Cate is an associate in the Family Team, advising clients on matters including divorce and civil partnership dissolution, associated financial issues and issues surrounding children. She has particular expertise in jurisdictional issues and complex financial matters.
 

Having completed her training contract at a specialist Family Law firm, Cate qualified into a team specialising in high net worth divorces and associated matters, where she worked for several years post-qualification before moving to Kingsley Napley in 2019. Her high profile cases include representing Pauline Chai in the long-running Chai v Peng jurisdiction dispute, and Michelle Young in the Young v Young divorce.

Cate has particular experience of dealing with complex jurisdiction disputes, having worked on cases involving jurisdictions as varied as eSwatini (formerly Swaziland), Malaysia and Italy.
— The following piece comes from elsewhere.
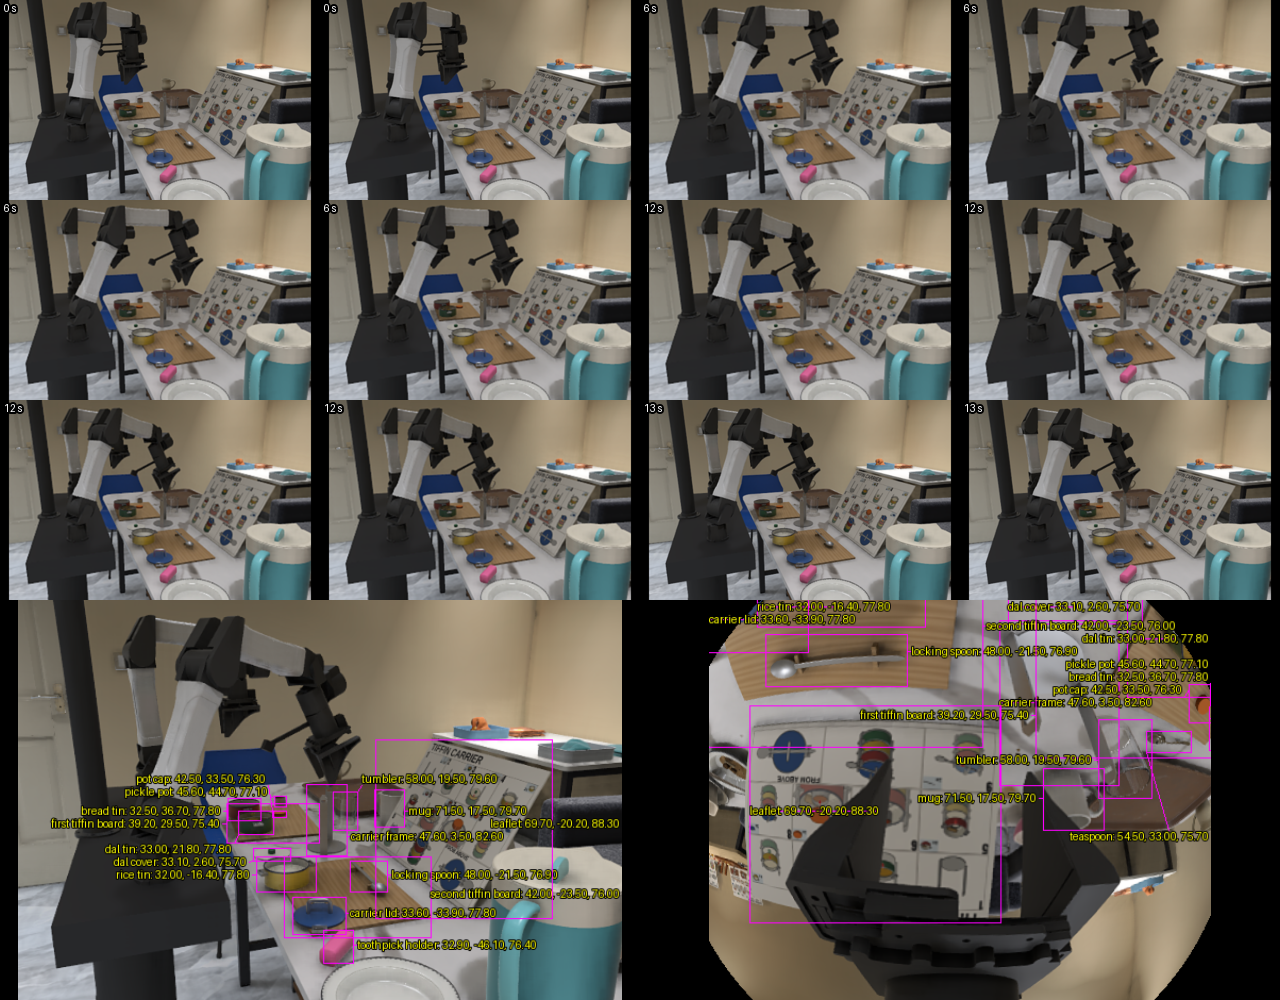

She also has a strong network of overseas contacts, including in Australia and Canada, and spent time living and working in South Korea before beginning her training contact. As a result, she has a clear understanding of the particular issues facing international families, as well as the strategic issues at play in jurisdictional disputes. She also has a wealth of experience in dealing with complex trust and corporate structures and issues of company values, both in relation to domestic and cross-jurisdictional entities.

Cate also regularly works with families facing issues of alleged or actual parental alienation, as well as wider considerations in relation to arrangements for children.

In 2018, the Legal 500 described Cate as “absolutely excellent”. Her Higher Rights of Audience qualification entitles Cate to act as an advocate for clients within the High Court. 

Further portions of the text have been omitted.